Without having completed a detailed research on the relationships of 5 Maccabees with the other Maccabean books, with Josephus' two works, and with Josippon, one should not suggest a theory. A tentative hypothesis, which is similar to those suggested by Wellhausen (p. 47) and Beurlier (cols. 502f.), may be proposed: perhaps 5 Maccabees is a late first-century A.D. compilation of early documents, some now lost, and of a few new sections; this compilation was later epitomized along with other texts by the author of the Josippon.

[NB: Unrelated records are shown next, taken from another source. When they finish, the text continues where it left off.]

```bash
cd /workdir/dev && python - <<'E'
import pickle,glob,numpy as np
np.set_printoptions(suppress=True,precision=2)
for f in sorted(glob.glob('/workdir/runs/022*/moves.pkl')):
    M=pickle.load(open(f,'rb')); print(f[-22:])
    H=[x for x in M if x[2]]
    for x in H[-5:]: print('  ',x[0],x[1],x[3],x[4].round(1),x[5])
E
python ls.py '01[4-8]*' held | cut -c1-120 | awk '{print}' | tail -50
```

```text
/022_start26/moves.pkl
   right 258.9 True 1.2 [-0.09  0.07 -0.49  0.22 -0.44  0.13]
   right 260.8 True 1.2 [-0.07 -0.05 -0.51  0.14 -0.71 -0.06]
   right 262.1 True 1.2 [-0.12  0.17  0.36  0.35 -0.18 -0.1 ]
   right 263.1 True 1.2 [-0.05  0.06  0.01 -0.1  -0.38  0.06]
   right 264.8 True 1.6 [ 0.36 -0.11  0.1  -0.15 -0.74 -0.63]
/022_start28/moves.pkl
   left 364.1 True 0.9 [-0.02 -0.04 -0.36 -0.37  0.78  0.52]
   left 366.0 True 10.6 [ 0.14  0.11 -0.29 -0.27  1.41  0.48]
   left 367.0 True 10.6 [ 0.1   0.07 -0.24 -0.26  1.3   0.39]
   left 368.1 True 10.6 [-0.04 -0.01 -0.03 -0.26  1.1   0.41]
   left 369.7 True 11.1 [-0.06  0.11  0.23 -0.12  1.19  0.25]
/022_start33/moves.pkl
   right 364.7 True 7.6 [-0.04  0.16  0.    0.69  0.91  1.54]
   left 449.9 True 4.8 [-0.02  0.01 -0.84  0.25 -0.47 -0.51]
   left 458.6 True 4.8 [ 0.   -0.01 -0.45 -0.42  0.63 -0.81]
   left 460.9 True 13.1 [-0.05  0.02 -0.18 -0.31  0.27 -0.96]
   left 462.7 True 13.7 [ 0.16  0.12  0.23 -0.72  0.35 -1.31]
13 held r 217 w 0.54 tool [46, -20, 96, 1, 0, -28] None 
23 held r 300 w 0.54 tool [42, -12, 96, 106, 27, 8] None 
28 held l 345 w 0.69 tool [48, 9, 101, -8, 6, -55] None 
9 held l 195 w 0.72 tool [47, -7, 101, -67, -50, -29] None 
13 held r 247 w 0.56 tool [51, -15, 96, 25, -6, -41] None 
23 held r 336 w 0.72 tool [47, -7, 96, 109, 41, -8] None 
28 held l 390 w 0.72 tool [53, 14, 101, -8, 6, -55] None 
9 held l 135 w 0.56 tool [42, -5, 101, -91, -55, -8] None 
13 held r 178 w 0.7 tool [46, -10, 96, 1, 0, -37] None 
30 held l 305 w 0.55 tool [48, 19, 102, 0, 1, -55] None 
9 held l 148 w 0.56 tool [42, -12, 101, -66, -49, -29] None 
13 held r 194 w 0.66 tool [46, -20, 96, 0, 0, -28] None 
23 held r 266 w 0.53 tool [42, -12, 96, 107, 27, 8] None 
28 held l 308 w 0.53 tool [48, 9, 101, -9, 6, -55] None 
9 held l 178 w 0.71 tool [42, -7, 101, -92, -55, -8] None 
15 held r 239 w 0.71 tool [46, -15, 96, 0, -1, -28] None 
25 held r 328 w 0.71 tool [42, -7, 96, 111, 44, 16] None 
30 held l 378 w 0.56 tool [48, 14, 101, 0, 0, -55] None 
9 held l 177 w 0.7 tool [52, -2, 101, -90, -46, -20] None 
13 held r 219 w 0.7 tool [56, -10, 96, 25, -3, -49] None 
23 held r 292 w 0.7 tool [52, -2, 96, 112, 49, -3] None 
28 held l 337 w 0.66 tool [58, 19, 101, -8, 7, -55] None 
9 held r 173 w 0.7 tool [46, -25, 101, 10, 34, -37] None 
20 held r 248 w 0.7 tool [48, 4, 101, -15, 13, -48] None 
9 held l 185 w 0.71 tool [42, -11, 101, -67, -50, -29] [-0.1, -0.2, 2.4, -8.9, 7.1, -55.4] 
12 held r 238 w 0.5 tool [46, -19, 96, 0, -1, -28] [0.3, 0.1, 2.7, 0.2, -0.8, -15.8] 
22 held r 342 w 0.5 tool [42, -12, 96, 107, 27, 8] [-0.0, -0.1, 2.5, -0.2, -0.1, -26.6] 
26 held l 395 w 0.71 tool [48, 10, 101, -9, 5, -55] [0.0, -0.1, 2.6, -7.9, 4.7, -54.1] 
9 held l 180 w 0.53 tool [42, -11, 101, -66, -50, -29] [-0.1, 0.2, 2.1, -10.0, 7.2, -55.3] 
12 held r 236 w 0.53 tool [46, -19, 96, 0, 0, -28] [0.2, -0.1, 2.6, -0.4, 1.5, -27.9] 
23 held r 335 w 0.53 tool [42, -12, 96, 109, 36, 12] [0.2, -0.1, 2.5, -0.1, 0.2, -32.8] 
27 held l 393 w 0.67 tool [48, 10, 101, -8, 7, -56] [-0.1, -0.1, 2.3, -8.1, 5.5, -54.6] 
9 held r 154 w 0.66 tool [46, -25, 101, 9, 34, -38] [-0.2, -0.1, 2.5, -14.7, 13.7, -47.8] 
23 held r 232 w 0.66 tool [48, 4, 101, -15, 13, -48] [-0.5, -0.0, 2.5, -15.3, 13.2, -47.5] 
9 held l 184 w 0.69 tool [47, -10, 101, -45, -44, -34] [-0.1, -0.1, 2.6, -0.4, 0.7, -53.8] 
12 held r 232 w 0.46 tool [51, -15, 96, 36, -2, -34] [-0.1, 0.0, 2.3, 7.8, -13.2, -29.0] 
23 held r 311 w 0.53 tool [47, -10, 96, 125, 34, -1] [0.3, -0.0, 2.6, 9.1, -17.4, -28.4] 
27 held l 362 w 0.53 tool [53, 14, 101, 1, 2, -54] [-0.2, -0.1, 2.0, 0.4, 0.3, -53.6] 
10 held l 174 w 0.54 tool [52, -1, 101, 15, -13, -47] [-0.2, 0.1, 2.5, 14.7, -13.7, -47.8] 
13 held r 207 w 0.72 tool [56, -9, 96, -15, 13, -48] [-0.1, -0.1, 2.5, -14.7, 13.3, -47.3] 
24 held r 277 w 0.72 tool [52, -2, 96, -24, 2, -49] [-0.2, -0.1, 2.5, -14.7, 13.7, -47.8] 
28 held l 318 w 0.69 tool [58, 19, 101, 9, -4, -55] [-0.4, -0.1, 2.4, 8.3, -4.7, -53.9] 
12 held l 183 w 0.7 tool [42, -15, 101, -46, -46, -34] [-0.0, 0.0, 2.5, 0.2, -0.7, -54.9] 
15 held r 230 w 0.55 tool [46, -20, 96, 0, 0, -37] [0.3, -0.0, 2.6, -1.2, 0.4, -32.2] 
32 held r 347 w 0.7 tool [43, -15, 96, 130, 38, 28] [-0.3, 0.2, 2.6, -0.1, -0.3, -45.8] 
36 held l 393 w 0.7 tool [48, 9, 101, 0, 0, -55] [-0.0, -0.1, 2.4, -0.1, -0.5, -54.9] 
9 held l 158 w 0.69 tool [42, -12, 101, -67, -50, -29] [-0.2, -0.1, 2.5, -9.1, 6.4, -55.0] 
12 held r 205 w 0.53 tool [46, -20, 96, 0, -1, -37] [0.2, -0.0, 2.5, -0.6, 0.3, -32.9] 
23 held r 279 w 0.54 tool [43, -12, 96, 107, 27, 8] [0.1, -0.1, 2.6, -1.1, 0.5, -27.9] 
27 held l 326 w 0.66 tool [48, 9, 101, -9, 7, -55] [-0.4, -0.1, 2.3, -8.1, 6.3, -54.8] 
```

Beurlier (col. 502) thought that the original language of the book is Hebrew. This possibility is enhanced by numerous Semitisms that suggest a Hebrew Vorlage. It is difficult to prove this hypothesis since some of the Semitisms could have been introduced in the transmission of the Karahuni and and Arabic texts. A note in some Arabic manuscripts at the end of the first sixteen chapters, however, reports that this section had been translated from Hebrew.

5 Maccabees is a chronicle of Jewish history from Heliodorus' attempt to rob the Temple treasury in the early decades of the second century B.C. to the death of Herod the Great's two sons about 6 B.C.—with an interpolation relating Eleazar's role in translating the Septuagint, as well as other interesting expansions (viz. the futile prayer of Antiochus Epiphanes, chp. 8). The work is bifurcated internally: the first section, 1:1-16:26, relates the history from Heliodorus to the death of Nicanor which is called "The Second Book of the Maccabees According to the Translation of the Hebrews"; 17:1-59:96, the second section, is the history from the war between the Roman Scipio and the Carthaginian King Hannibal to the murder of the sons Alexander and Aristobulus, which is called "The Second Book of Maccabees" (cf. the preface in the Polyglotte de Paris).

This work is not included in Charlesworth's The Old Testament Pseudepigrapha.